Он заглядывал Илюше в глаза, дергал за рукав, хмурился, посмеивался, потом усадил на толстое неокоренное бревно в десяти шагах от лодки и сам присел с ним рядом. Посыпались вопросы, и прежде всего о былых сотоварищах. Где сейчас Бредихин? Уехал ли к себе на Мурман Никишин? Что сталось с Фетисовым? Илюша мало что знал о друзьях, да и занимало его сейчас, видимо, другое. С беспокойством поглядывая в сторону лодки, он заикнулся было о том, что ему надо торопиться, но Ситников отмахнулся от него, сказав, что поспеет, что всё равно лодка не отчалит до тех пор, пока не придет один нужный человек. Ситников, размахивая руками, торопливо пересказывал другу пестрые события своей жизни за годы разлуки.

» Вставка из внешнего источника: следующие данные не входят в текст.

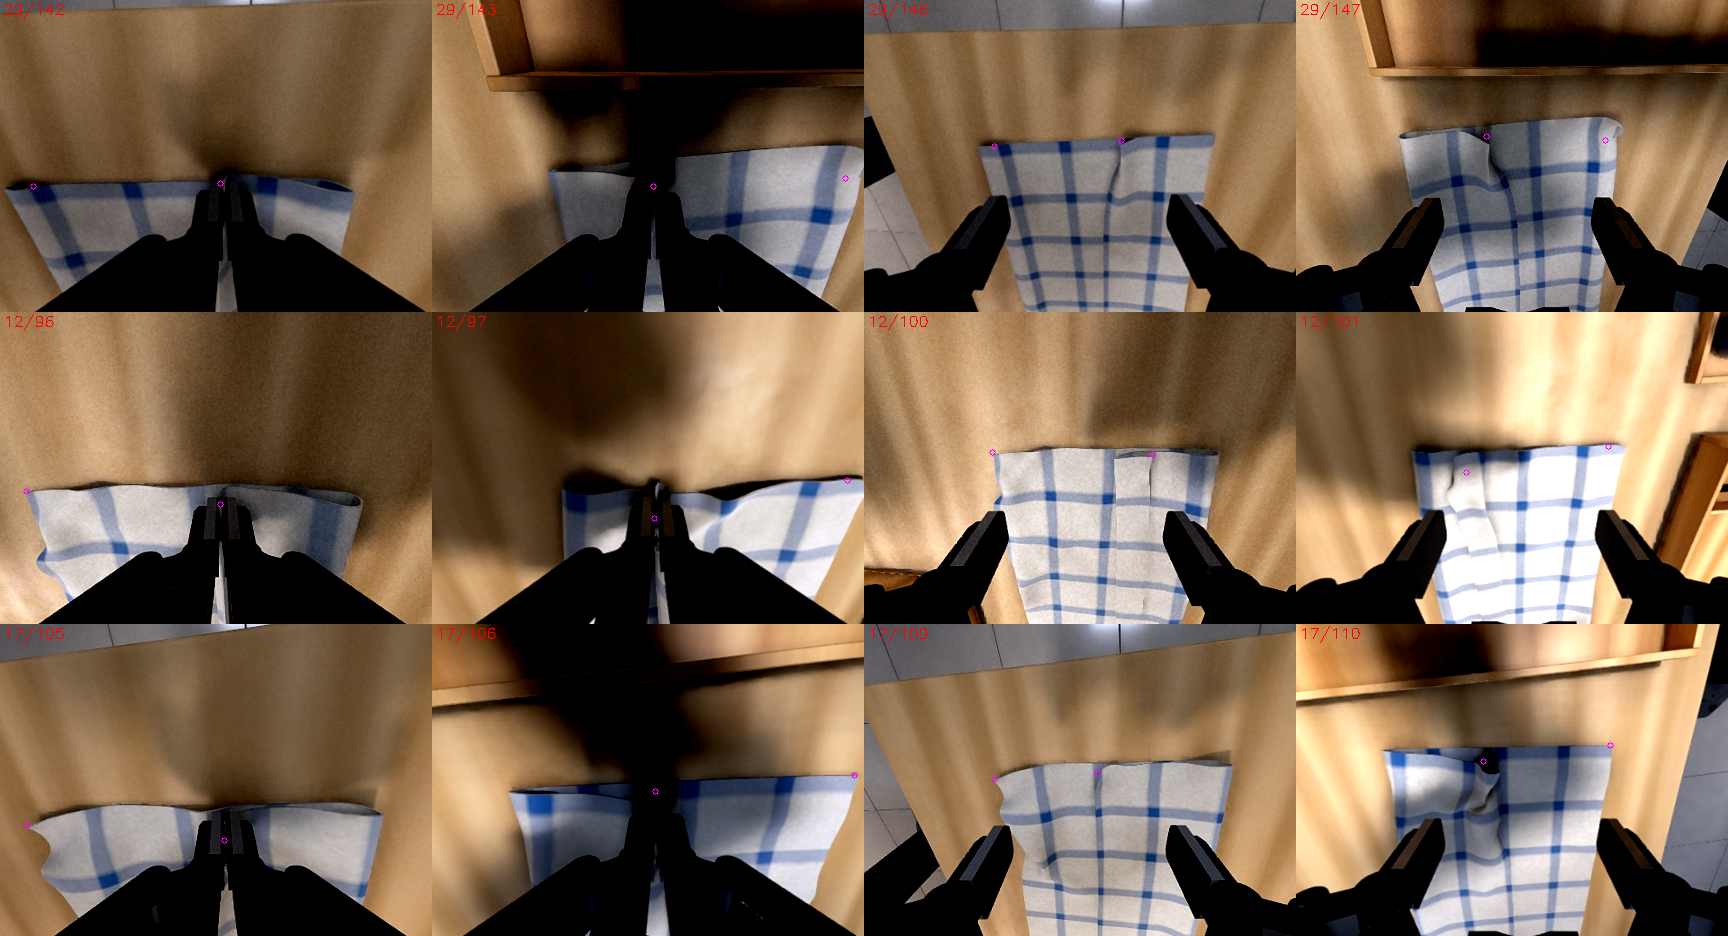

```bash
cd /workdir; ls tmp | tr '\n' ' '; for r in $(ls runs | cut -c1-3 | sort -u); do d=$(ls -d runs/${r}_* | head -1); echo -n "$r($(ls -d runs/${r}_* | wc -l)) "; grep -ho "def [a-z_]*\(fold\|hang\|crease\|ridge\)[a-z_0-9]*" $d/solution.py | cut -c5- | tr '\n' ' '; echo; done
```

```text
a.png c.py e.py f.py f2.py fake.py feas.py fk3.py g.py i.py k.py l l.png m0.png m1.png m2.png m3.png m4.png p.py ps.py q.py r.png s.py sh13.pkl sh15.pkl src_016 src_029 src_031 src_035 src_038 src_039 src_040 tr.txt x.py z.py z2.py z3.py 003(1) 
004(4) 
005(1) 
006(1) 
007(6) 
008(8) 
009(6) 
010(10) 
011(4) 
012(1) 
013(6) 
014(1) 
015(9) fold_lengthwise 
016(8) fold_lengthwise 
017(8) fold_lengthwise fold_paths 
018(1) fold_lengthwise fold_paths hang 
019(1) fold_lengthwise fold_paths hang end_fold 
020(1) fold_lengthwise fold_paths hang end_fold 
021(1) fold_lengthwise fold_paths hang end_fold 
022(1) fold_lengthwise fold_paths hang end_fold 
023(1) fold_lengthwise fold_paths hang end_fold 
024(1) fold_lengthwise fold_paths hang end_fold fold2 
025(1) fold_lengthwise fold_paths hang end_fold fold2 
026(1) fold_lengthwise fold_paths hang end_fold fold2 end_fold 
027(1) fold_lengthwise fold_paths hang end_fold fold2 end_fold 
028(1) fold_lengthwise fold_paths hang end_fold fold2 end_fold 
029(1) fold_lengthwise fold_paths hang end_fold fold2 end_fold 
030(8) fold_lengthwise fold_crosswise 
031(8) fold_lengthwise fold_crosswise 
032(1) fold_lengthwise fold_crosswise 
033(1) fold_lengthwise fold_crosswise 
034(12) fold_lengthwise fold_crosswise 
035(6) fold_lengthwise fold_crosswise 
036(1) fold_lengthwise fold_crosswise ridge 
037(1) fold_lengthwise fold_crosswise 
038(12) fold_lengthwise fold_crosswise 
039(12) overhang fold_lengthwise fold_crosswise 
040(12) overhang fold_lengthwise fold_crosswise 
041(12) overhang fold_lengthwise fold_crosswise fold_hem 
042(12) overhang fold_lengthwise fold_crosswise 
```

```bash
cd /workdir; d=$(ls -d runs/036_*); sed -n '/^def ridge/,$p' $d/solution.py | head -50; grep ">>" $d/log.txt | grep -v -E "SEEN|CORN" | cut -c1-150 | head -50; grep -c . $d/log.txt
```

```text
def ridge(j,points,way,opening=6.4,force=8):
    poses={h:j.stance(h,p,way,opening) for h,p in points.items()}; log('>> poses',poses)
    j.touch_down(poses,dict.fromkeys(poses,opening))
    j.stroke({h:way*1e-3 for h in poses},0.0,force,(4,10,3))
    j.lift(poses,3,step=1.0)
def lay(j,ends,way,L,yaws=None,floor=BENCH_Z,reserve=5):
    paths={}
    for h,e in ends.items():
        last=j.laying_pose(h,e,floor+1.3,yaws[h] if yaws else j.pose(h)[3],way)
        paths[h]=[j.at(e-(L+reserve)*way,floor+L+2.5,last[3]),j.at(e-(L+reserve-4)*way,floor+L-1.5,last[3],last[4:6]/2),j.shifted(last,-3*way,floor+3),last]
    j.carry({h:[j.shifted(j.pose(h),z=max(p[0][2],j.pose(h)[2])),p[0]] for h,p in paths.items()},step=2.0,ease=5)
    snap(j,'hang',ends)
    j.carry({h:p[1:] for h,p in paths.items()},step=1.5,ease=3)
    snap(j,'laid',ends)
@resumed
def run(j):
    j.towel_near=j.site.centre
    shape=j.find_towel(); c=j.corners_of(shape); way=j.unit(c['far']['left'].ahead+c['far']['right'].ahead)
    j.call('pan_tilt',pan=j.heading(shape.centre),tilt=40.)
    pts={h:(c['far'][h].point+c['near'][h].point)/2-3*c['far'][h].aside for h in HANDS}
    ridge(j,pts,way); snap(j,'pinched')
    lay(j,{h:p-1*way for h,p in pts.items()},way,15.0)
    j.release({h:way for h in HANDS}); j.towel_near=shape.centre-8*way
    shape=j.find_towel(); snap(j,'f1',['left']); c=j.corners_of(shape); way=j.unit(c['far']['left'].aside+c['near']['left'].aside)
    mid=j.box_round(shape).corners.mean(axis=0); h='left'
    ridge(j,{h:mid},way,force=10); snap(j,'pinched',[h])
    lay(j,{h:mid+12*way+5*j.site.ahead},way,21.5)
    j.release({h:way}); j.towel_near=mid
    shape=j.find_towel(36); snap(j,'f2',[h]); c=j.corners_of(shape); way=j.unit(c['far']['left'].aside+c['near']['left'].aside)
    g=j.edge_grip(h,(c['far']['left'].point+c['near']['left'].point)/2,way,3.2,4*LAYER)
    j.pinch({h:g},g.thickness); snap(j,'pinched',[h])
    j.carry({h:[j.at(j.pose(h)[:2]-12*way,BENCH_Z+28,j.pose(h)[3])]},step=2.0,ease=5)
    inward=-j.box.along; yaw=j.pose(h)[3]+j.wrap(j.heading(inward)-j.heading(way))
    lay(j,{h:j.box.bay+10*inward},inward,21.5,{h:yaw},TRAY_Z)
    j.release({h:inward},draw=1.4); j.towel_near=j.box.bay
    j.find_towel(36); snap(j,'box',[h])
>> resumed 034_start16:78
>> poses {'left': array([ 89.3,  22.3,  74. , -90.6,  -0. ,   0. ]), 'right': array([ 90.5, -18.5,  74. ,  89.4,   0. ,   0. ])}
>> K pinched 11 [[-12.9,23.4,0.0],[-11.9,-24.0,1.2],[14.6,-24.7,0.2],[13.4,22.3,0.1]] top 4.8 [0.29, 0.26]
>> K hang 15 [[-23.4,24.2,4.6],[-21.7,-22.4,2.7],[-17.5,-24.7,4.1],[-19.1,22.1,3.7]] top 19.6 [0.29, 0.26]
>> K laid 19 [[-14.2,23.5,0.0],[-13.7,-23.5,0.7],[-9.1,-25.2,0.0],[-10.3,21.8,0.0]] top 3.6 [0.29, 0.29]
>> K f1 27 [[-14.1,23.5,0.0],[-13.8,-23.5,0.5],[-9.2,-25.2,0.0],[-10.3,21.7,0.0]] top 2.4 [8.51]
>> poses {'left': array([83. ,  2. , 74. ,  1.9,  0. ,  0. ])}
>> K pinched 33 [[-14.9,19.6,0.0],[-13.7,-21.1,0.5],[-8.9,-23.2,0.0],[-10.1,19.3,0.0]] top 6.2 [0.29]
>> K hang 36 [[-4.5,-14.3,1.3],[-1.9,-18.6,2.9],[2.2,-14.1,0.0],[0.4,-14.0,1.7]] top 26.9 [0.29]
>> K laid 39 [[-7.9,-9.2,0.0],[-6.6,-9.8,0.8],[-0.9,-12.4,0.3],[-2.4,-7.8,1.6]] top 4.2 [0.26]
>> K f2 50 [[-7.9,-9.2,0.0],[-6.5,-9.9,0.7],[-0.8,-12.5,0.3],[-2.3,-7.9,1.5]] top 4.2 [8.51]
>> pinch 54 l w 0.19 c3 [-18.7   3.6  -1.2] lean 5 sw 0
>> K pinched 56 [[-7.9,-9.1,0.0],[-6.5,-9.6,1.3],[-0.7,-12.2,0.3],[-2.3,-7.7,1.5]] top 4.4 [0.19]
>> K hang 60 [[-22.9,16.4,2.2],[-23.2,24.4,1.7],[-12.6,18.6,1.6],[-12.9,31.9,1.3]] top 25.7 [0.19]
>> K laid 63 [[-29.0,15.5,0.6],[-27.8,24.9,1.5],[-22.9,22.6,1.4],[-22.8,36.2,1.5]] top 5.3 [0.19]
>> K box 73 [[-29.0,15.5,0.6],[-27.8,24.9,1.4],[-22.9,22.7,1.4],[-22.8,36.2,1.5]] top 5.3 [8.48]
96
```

Получив после разгрома тайного гимназического Комитета волчий паспорт, навсегда закрывший доступ в гимназию, Ситников поступил делопроизводителем к податному инспектору, но через две недели сбежал, едва не помешавшись с тоски от бесконечных податных листов с фамилиями. Ему нужны были не фамилии, а живые люди. Вышедший из тюрьмы Митя Рыбаков посоветовал Ситникову идти на лесопилку и с помощью бывших своих учеников в вечерней рабочей школе устроил его на кыркаловский завод. Здесь, работая рубщиком, Ситников приобрел друзей, но однажды погорячился, нашумел в конторе по поводу штрафов и обсчитывания рабочих и был немедленно уволен. Тогда он списался с живущим в Петербурге Митей Рыбаковым и уехал к нему. Слегка приспособив к случаю свои документы, он в качестве вольнослушателя посещал некоторое время лекции в университете. Началась война. В начале пятнадцатого года Ситникова призвали в армию и отправили на фронт. Провалявшись полгода в окопах, он был ранен и отправлен в могилевский госпиталь. Здесь он сошелся с соседом по койке - солдатом-большевиком - и вместе с ним вернулся на фронт, где и застала их революция. Ситников заседал в солдатских комитетах и после июльских дней был арестован агентами Керенского за агитацию против империалистической войны. Он ждал свирепой расправы, которая и последовала бы незамедлительно, не случись событий, в результате которых сам Керенский едва избежал расправы, перекинувшись к генералу Краснову.
Октябрь вырвал Ситникова из тюрьмы. Выйдя из неё, Ситников повернул фронту спину и, забравшись на крышу набитой до отказа теплушки, поехал в Петроград. Здесь, прожил он до мая восемнадцатого года, работая в продовольственном совете Александро-Невского района. В мае он узнал об отправке на север красноармейского Железного отряда и напросился ехать с ним. Поездка вышла не совсем удачной. По дороге он заболел сыпняком и почти два месяца пролежал в вологодской больнице. Только вчера, догоняя отряд, он приехал в Архангельск.
Все эти бурные события Ситников умудрился уложить в десятиминутный рассказ. Что касается Илюши, то изложение своих жизненных перемен заняло у него ещё меньше времени. Когда Ситников, жадно заглядывая в глаза товарищу, спросил его: «Ну, а ты как? Что делал?», Илюша нехотя ответил:
- Ничего особенного. В аптеке работал. В солдаты не взяли, по глазам. Читал много. Стихи писал…
Илюша умолк. Он не любил своего прошлого и говорил о нём неохотно.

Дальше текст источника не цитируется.